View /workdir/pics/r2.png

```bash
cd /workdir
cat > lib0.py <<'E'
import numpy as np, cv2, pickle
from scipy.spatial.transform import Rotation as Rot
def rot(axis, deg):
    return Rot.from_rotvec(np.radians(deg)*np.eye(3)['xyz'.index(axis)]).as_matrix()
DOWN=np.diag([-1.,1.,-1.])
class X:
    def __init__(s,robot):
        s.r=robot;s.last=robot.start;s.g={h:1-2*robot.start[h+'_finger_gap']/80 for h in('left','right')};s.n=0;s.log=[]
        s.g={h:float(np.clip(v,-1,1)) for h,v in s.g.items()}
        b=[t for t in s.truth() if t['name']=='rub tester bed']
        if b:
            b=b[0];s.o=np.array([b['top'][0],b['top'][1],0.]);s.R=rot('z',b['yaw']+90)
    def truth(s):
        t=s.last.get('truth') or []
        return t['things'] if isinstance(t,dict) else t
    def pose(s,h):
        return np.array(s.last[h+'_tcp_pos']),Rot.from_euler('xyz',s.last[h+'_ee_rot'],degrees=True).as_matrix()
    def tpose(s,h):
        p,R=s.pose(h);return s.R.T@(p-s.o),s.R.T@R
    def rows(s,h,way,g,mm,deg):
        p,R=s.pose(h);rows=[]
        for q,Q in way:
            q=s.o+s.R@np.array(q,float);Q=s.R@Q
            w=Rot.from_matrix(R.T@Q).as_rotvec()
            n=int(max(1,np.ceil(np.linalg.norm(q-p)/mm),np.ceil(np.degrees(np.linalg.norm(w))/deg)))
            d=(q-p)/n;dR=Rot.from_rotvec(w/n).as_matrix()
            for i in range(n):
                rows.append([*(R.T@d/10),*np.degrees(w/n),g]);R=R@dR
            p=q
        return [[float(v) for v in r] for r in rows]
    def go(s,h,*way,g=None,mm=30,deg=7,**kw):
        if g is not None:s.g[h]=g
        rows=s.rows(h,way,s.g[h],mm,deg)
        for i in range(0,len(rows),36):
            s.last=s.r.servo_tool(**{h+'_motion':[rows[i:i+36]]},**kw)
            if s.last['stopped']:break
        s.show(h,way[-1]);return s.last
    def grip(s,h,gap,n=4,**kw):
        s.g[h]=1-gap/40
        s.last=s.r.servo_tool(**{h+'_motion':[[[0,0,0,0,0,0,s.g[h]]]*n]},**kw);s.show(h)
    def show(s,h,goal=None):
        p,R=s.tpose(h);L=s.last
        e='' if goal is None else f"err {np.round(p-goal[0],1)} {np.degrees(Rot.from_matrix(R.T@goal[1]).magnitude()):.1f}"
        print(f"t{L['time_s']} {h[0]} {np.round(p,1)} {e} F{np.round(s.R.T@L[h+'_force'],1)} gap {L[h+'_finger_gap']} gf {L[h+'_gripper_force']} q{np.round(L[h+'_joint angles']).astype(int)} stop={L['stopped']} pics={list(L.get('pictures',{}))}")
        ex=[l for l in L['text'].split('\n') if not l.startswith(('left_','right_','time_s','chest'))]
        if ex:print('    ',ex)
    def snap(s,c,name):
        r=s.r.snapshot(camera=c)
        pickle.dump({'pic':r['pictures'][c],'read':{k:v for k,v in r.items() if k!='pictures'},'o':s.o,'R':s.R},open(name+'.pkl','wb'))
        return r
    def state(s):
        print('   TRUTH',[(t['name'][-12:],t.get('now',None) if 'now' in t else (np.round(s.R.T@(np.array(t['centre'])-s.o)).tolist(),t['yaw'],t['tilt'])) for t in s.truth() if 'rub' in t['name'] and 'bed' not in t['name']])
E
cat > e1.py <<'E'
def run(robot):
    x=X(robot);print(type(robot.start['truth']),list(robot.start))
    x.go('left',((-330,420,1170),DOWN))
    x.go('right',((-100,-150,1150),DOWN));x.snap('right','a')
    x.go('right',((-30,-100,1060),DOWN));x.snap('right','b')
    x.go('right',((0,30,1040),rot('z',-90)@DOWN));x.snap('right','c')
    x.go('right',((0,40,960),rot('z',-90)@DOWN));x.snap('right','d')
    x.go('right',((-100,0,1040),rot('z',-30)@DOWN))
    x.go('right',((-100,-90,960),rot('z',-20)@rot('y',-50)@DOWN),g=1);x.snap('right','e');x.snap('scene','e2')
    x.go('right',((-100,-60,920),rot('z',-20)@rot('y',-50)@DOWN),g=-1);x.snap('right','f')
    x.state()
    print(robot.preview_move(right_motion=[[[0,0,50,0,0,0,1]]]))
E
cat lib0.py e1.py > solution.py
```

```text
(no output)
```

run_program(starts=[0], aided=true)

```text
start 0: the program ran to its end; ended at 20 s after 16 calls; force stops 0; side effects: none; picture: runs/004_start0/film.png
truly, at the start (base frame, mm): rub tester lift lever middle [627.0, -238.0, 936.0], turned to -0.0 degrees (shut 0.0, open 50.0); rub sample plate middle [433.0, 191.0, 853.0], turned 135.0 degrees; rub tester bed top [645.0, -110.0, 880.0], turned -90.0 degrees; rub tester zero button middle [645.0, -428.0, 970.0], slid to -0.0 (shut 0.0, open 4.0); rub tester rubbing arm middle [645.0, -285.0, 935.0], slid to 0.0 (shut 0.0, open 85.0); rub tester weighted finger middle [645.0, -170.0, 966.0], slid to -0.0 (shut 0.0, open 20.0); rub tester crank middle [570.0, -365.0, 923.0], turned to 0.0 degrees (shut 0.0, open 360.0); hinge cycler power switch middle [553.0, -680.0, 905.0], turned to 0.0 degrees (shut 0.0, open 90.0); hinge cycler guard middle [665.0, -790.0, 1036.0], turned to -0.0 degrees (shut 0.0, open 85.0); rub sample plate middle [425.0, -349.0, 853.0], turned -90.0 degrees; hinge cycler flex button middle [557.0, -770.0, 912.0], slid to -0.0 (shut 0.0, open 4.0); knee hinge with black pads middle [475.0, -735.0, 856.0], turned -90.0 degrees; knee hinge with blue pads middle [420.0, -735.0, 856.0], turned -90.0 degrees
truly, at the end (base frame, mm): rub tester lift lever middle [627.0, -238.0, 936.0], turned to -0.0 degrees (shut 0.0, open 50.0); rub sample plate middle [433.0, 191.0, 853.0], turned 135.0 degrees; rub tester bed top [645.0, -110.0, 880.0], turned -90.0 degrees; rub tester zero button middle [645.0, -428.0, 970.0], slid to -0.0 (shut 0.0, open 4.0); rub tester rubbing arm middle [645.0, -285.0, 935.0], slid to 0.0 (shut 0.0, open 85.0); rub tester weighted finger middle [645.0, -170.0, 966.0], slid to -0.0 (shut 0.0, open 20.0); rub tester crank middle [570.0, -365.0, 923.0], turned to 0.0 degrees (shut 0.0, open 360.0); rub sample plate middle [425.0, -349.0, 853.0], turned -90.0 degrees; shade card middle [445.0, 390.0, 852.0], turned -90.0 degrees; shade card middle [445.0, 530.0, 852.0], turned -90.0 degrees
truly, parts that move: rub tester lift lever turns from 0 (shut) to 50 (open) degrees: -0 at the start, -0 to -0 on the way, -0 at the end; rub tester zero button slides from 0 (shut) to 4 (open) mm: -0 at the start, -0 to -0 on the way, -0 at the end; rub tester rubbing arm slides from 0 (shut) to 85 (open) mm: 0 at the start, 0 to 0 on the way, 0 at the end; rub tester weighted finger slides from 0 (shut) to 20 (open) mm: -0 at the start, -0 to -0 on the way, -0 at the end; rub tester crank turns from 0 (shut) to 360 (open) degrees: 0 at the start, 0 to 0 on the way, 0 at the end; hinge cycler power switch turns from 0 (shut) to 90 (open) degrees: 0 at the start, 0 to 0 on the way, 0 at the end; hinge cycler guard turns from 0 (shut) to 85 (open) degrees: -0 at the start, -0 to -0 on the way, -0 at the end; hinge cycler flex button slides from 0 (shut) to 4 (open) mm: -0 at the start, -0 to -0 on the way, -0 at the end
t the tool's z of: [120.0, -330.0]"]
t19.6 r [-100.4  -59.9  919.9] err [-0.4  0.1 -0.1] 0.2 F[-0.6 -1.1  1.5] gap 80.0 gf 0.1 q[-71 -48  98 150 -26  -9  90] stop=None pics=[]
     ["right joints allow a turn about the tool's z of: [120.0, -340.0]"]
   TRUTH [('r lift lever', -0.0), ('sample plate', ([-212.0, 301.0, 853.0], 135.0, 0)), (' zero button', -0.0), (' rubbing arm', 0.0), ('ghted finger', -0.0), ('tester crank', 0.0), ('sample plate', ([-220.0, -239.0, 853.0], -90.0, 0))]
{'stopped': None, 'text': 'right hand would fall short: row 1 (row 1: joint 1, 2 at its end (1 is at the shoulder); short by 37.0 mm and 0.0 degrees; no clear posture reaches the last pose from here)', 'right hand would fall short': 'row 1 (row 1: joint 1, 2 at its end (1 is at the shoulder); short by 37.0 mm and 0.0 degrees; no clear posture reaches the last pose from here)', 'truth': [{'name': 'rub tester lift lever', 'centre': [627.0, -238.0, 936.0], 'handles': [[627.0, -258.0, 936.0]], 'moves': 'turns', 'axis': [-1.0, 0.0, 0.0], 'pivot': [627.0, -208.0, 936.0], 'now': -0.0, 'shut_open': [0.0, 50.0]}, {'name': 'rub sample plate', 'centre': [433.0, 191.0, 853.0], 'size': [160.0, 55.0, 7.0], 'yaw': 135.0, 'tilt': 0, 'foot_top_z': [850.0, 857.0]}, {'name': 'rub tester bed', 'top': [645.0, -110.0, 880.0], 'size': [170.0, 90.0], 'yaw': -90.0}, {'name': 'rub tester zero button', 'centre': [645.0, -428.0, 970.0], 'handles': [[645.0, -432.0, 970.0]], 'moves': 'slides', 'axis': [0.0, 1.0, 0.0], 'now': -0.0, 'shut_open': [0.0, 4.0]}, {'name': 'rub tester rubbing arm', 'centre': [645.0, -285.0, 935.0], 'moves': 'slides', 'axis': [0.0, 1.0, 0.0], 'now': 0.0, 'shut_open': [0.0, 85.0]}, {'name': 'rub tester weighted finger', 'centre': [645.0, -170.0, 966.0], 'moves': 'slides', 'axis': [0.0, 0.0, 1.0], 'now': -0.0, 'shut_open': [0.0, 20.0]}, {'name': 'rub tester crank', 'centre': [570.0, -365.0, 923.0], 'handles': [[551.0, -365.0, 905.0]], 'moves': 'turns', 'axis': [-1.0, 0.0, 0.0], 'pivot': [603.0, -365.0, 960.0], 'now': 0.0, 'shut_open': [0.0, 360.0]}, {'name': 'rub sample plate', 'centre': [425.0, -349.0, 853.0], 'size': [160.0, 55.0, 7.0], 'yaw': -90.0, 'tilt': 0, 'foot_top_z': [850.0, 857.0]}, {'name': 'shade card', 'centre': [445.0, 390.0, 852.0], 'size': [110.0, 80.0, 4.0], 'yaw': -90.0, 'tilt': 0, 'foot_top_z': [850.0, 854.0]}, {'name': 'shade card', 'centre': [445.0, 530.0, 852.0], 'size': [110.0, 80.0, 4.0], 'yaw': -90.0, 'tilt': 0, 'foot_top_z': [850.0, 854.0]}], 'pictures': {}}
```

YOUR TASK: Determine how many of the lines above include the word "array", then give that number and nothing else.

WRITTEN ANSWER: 4